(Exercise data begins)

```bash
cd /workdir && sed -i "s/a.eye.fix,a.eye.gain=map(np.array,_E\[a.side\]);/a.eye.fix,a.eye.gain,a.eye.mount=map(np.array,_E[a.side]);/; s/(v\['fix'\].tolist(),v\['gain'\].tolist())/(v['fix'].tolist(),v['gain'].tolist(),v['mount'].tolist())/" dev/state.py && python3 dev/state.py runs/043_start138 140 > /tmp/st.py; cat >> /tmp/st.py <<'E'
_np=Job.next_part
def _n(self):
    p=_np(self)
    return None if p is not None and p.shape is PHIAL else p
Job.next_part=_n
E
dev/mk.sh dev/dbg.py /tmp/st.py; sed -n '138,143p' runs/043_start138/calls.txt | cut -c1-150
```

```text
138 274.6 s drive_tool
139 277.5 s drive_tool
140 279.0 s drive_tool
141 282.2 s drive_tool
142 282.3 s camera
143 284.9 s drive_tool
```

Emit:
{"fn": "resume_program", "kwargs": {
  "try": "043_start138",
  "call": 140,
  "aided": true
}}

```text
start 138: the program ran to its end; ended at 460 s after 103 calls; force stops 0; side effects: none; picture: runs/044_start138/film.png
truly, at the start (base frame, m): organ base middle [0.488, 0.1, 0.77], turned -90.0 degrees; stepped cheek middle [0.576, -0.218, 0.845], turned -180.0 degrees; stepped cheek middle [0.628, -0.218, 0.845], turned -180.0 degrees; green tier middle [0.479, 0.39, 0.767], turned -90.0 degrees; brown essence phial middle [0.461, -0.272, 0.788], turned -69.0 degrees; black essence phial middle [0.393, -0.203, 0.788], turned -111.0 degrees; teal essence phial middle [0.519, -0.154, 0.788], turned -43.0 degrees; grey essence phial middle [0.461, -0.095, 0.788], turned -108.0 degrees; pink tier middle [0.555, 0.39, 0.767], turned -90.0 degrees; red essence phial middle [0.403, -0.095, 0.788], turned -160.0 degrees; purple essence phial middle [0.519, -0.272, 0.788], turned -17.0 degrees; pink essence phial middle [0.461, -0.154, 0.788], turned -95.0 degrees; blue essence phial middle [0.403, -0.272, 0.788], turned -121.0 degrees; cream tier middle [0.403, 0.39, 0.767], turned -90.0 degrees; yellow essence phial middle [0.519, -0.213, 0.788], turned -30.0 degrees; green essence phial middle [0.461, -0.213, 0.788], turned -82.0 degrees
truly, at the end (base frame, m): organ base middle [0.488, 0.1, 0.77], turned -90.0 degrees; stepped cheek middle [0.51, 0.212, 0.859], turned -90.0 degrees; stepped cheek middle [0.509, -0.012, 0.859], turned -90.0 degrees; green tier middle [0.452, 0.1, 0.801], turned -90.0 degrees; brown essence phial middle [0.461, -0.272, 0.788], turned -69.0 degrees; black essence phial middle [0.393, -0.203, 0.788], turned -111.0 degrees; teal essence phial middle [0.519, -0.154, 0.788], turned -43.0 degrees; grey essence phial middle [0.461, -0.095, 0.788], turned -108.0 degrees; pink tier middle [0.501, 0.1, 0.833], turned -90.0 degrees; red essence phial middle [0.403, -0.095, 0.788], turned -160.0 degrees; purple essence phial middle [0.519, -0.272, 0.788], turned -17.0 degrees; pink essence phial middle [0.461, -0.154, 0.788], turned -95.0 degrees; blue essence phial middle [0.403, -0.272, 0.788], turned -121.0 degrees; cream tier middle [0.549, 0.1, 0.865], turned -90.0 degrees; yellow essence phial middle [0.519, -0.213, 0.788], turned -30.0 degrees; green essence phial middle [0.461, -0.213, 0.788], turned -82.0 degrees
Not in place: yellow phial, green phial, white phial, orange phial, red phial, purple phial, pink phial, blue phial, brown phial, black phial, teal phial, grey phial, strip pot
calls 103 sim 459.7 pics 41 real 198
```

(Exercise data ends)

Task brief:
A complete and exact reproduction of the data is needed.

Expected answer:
```bash
cd /workdir && sed -i "s/a.eye.fix,a.eye.gain=map(np.array,_E\[a.side\]);/a.eye.fix,a.eye.gain,a.eye.mount=map(np.array,_E[a.side]);/; s/(v\['fix'\].tolist(),v\['gain'\].tolist())/(v['fix'].tolist(),v['gain'].tolist(),v['mount'].tolist())/" dev/state.py && python3 dev/state.py runs/043_start138 140 > /tmp/st.py; cat >> /tmp/st.py <<'E'
_np=Job.next_part
def _n(self):
    p=_np(self)
    return None if p is not None and p.shape is PHIAL else p
Job.next_part=_n
E
dev/mk.sh dev/dbg.py /tmp/st.py; sed -n '138,143p' runs/043_start138/calls.txt | cut -c1-150
```

```text
138 274.6 s drive_tool
139 277.5 s drive_tool
140 279.0 s drive_tool
141 282.2 s drive_tool
142 282.3 s camera
143 284.9 s drive_tool
```

Emit:
{"fn": "resume_program", "kwargs": {
  "try": "043_start138",
  "call": 140,
  "aided": true
}}

```text
start 138: the program ran to its end; ended at 460 s after 103 calls; force stops 0; side effects: none; picture: runs/044_start138/film.png
truly, at the start (base frame, m): organ base middle [0.488, 0.1, 0.77], turned -90.0 degrees; stepped cheek middle [0.576, -0.218, 0.845], turned -180.0 degrees; stepped cheek middle [0.628, -0.218, 0.845], turned -180.0 degrees; green tier middle [0.479, 0.39, 0.767], turned -90.0 degrees; brown essence phial middle [0.461, -0.272, 0.788], turned -69.0 degrees; black essence phial middle [0.393, -0.203, 0.788], turned -111.0 degrees; teal essence phial middle [0.519, -0.154, 0.788], turned -43.0 degrees; grey essence phial middle [0.461, -0.095, 0.788], turned -108.0 degrees; pink tier middle [0.555, 0.39, 0.767], turned -90.0 degrees; red essence phial middle [0.403, -0.095, 0.788], turned -160.0 degrees; purple essence phial middle [0.519, -0.272, 0.788], turned -17.0 degrees; pink essence phial middle [0.461, -0.154, 0.788], turned -95.0 degrees; blue essence phial middle [0.403, -0.272, 0.788], turned -121.0 degrees; cream tier middle [0.403, 0.39, 0.767], turned -90.0 degrees; yellow essence phial middle [0.519, -0.213, 0.788], turned -30.0 degrees; green essence phial middle [0.461, -0.213, 0.788], turned -82.0 degrees
truly, at the end (base frame, m): organ base middle [0.488, 0.1, 0.77], turned -90.0 degrees; stepped cheek middle [0.51, 0.212, 0.859], turned -90.0 degrees; stepped cheek middle [0.509, -0.012, 0.859], turned -90.0 degrees; green tier middle [0.452, 0.1, 0.801], turned -90.0 degrees; brown essence phial middle [0.461, -0.272, 0.788], turned -69.0 degrees; black essence phial middle [0.393, -0.203, 0.788], turned -111.0 degrees; teal essence phial middle [0.519, -0.154, 0.788], turned -43.0 degrees; grey essence phial middle [0.461, -0.095, 0.788], turned -108.0 degrees; pink tier middle [0.501, 0.1, 0.833], turned -90.0 degrees; red essence phial middle [0.403, -0.095, 0.788], turned -160.0 degrees; purple essence phial middle [0.519, -0.272, 0.788], turned -17.0 degrees; pink essence phial middle [0.461, -0.154, 0.788], turned -95.0 degrees; blue essence phial middle [0.403, -0.272, 0.788], turned -121.0 degrees; cream tier middle [0.549, 0.1, 0.865], turned -90.0 degrees; yellow essence phial middle [0.519, -0.213, 0.788], turned -30.0 degrees; green essence phial middle [0.461, -0.213, 0.788], turned -82.0 degrees
Not in place: yellow phial, green phial, white phial, orange phial, red phial, purple phial, pink phial, blue phial, brown phial, black phial, teal phial, grey phial, strip pot
calls 103 sim 459.7 pics 41 real 198
```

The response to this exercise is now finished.